I laid there as long as I could, ignoring reality, until I knew I couldn’t ignore it any longer. I had to talk to the police. They needed to get that man off the streets. He could be doing to someone else what he’d just done to me.
My eyes sprang open.
I expected to see the curtain draped around the bed, but it wasn’t there. In fact, I was no longer in the tiny cubicle that Nathan carried me into.
Nathan.
I turned my head, looking for him, but he wasn’t there. I was in a room by myself, one of those generic hospital rooms that looked the same as every other in the building. White walls, cold tile floor, a rolling bedside table nearby, and a set of windows on the far end.
The curtains were drawn so I couldn’t see outside, but judging from the amount of light in the room, I knew the sun was up. How long of a break from reality did I take?
I stared at the IV taped to the back of my hand and scowled. Stupid thing. As I pondered ripping it out, the door to the room opened and Nathan stepped inside.
He was still wearing the same white T-shirt and jeans he wore when he brought me in. They looked dry now but were wrinkled and covered in mud. It was the first time I really got a good look at him because it wasn’t dark, it wasn’t raining, and we weren’t running from a madman.
Oh, and I guess the meds in the IV were making it easier to focus on him and not the pain.
I decided not to rip it out after all.
He was a big guy, over six feet tall, with a broad frame and very defined body. His biceps were large and hard. I probably wouldn’t even be able to wrap my hand around them and let my fingers touch. His chest was also solid looking and the white shirt stretched across his pecs and lay smoothly over his flat stomach. Even his neck was thick, and I knew this was a man who spent a lot of time at the gym.
He saw I was awake and he strode to the end of the bed and stood, looking down at me. Usually, I hated people looming over me. It was creepy.
Nathan was not creepy.
His nearly black hair was super short, a typical military cut, I suppose. It graduated from being practically bald on the sides and faded upward to short strands on the top that were sticking up like he’d been running his hands over the top of his head.
He was also unshaven; dark, coarse hair covered the lower half of his face. I knew he most likely was always shaven, but his hair was so dark that the time he spent running around in the woods with me caused it to already shadow his jaw.

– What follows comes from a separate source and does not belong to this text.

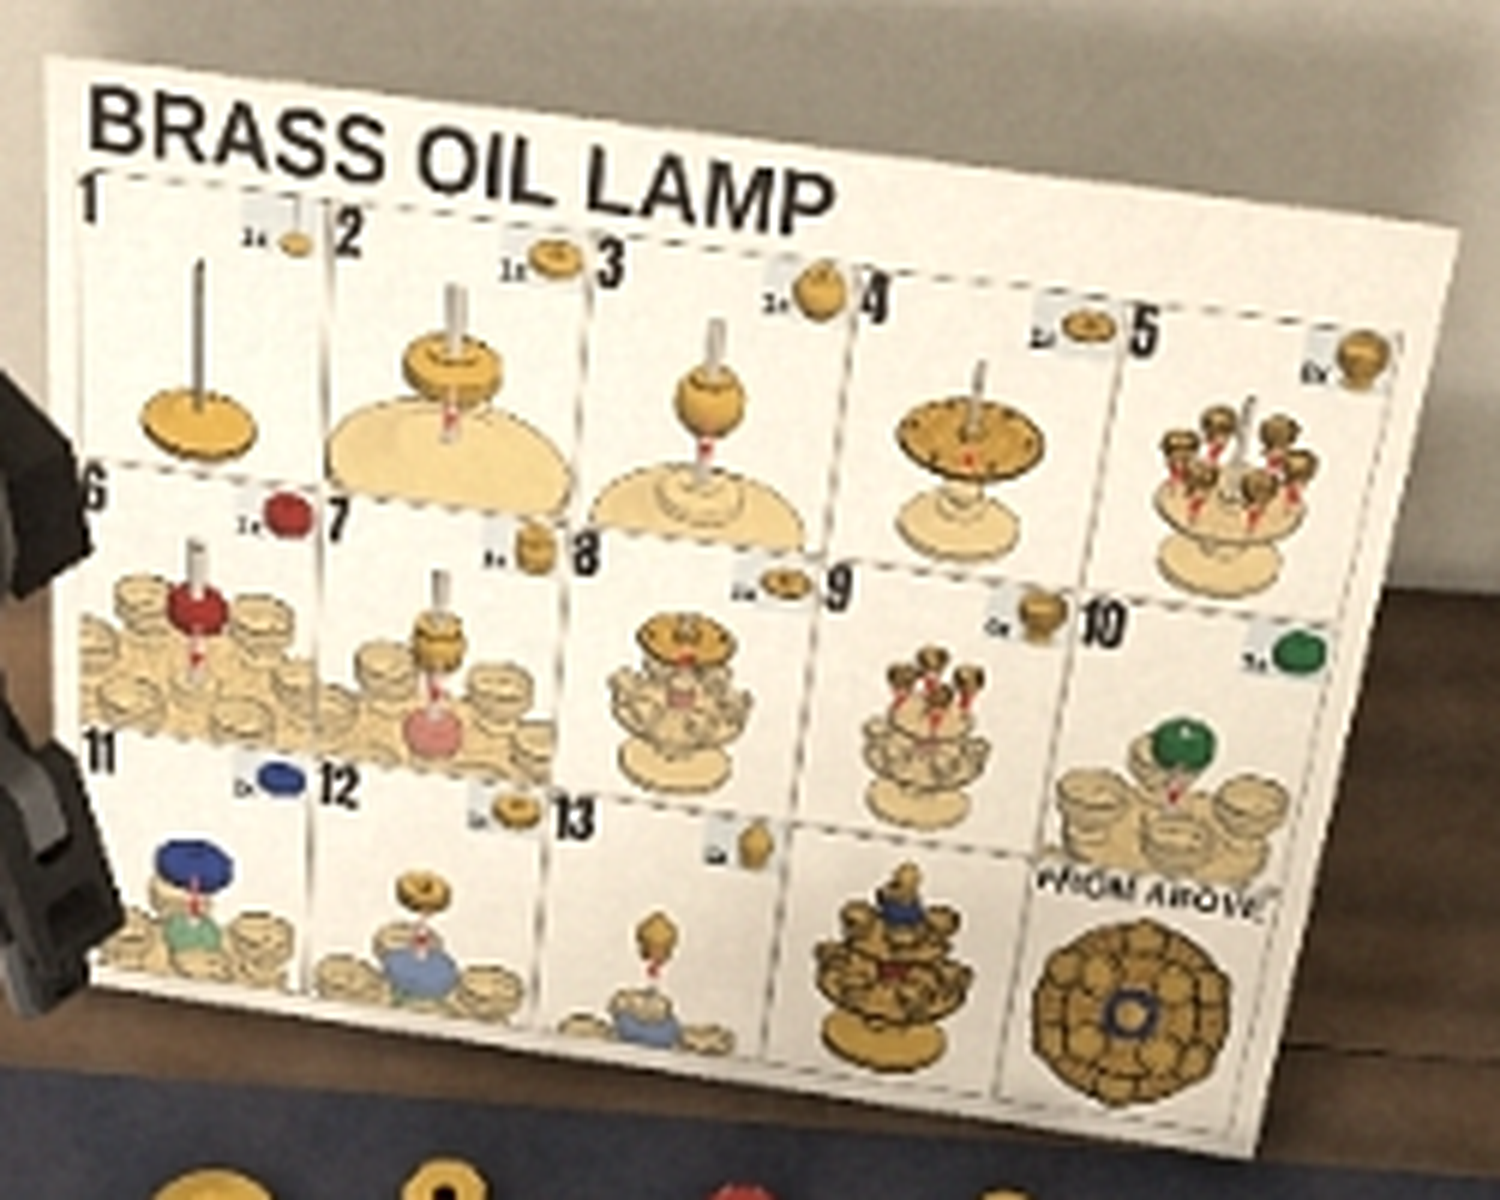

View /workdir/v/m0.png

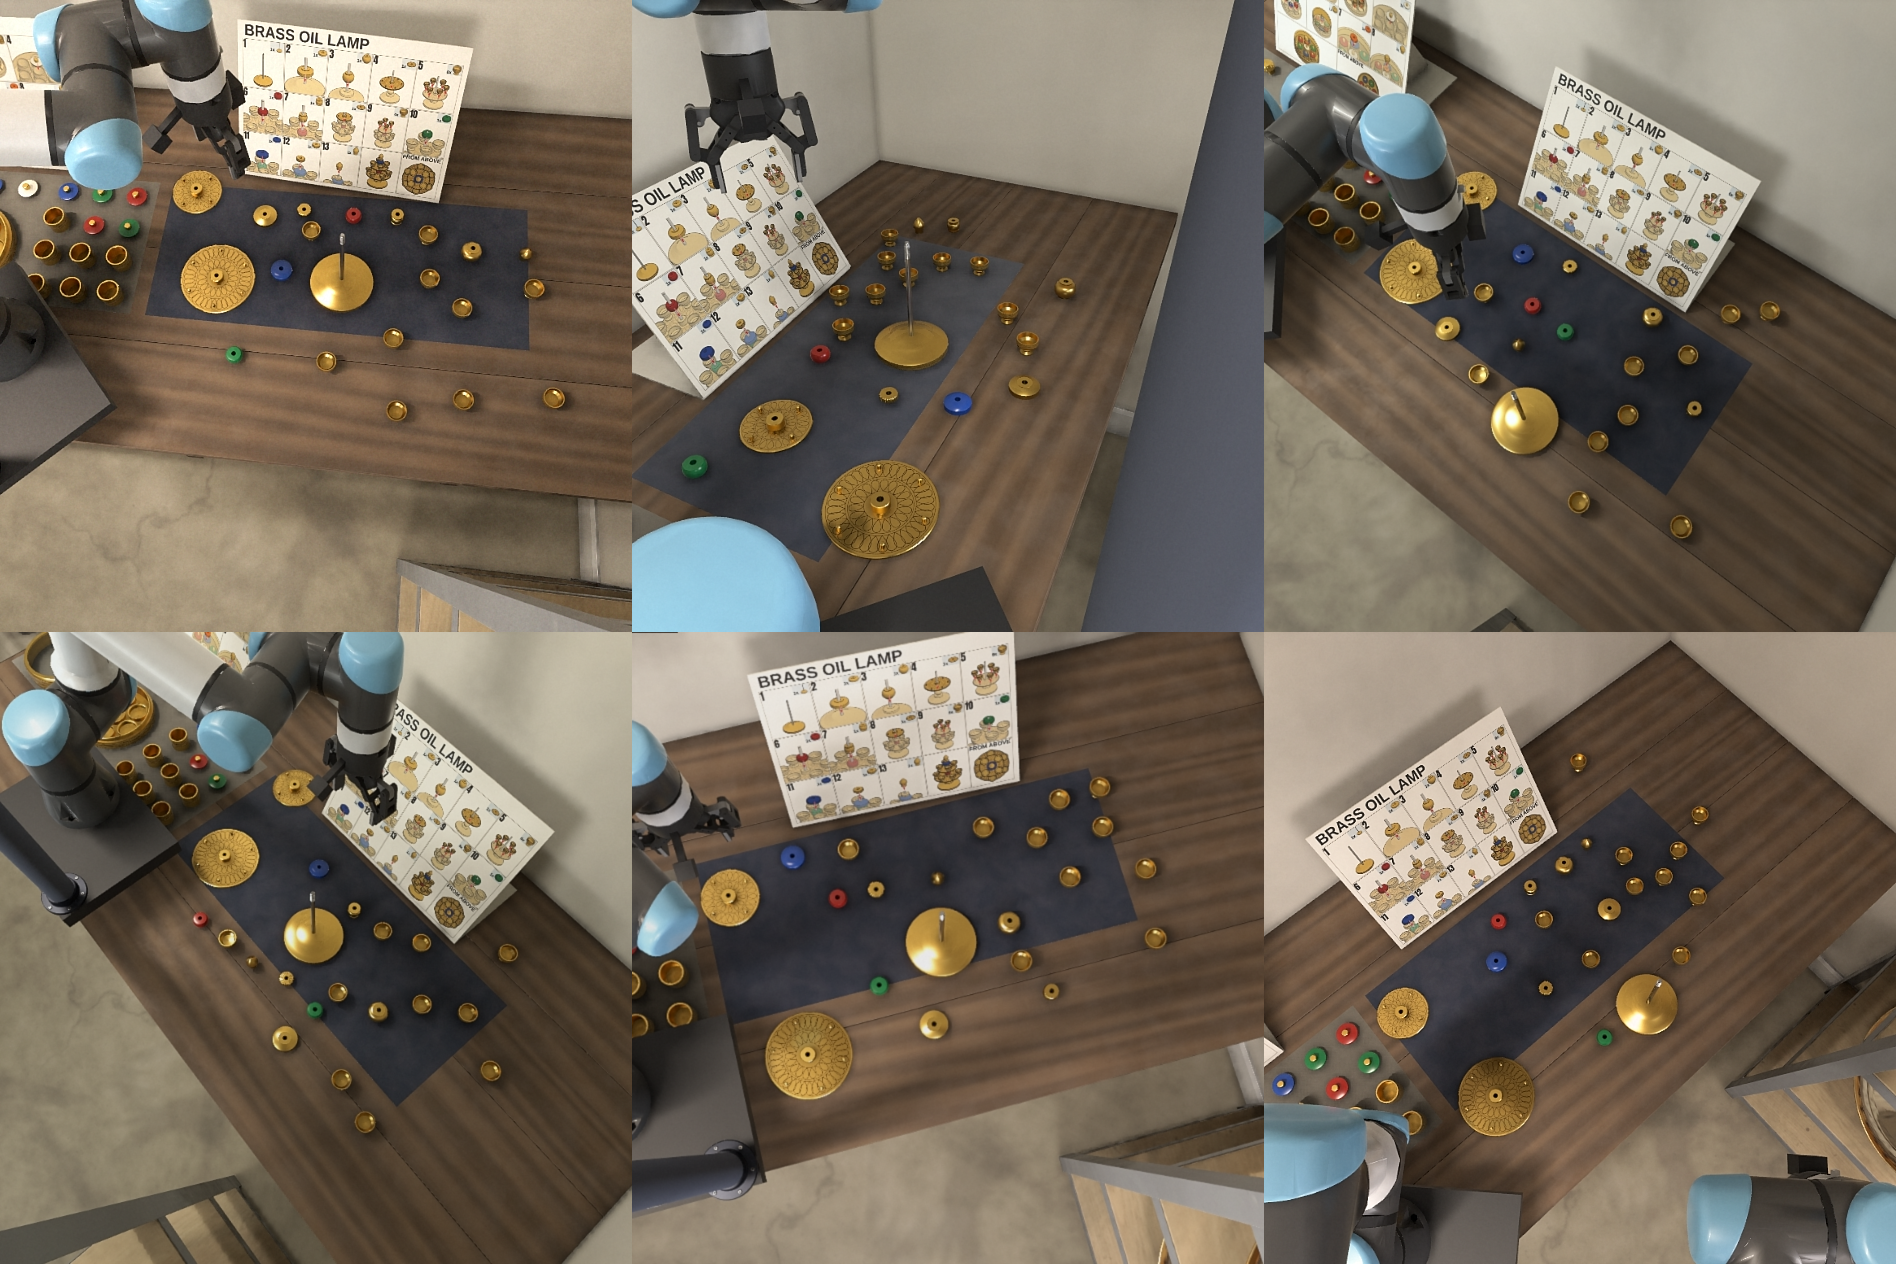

He had a strong nose with a little bump in the center (had it been broken?), dark thick eyebrows, and blue eyes. His skin wasn’t as pale as mine, and he had a scar underneath his right eye. It ran jaggedly across his cheekbone. His lips were full, but there was also another scar right beneath his bottom lip, and it interrupted the curved line that his lips would have formed.
A black tattoo peaked out from under the sleeve on his left arm, and I began to daydream about what the entire tattoo looked like and if he had any more in places that were covered by his clothes.
“You’re still here,” I said, still not taking away my eyes.
“I told you I wouldn’t leave.”
He did say that, but I guess part of me thought he was only saying what he thought I wanted to hear. After all, I wasn’t his responsibility. I mean, he barely knew me.
“How long was I out?”
He walked around the side of bed. I couldn’t help but notice the way his hips swiveled as he moved. He dropped into a chair sitting right beside the bed and reclined against the back. “A couple hours.”
“What time is it?”
“About ten a.m.”
I felt my eyes widen. I’d been out more than a couple hours. He’d been here this whole time? “Aren’t you exhausted?”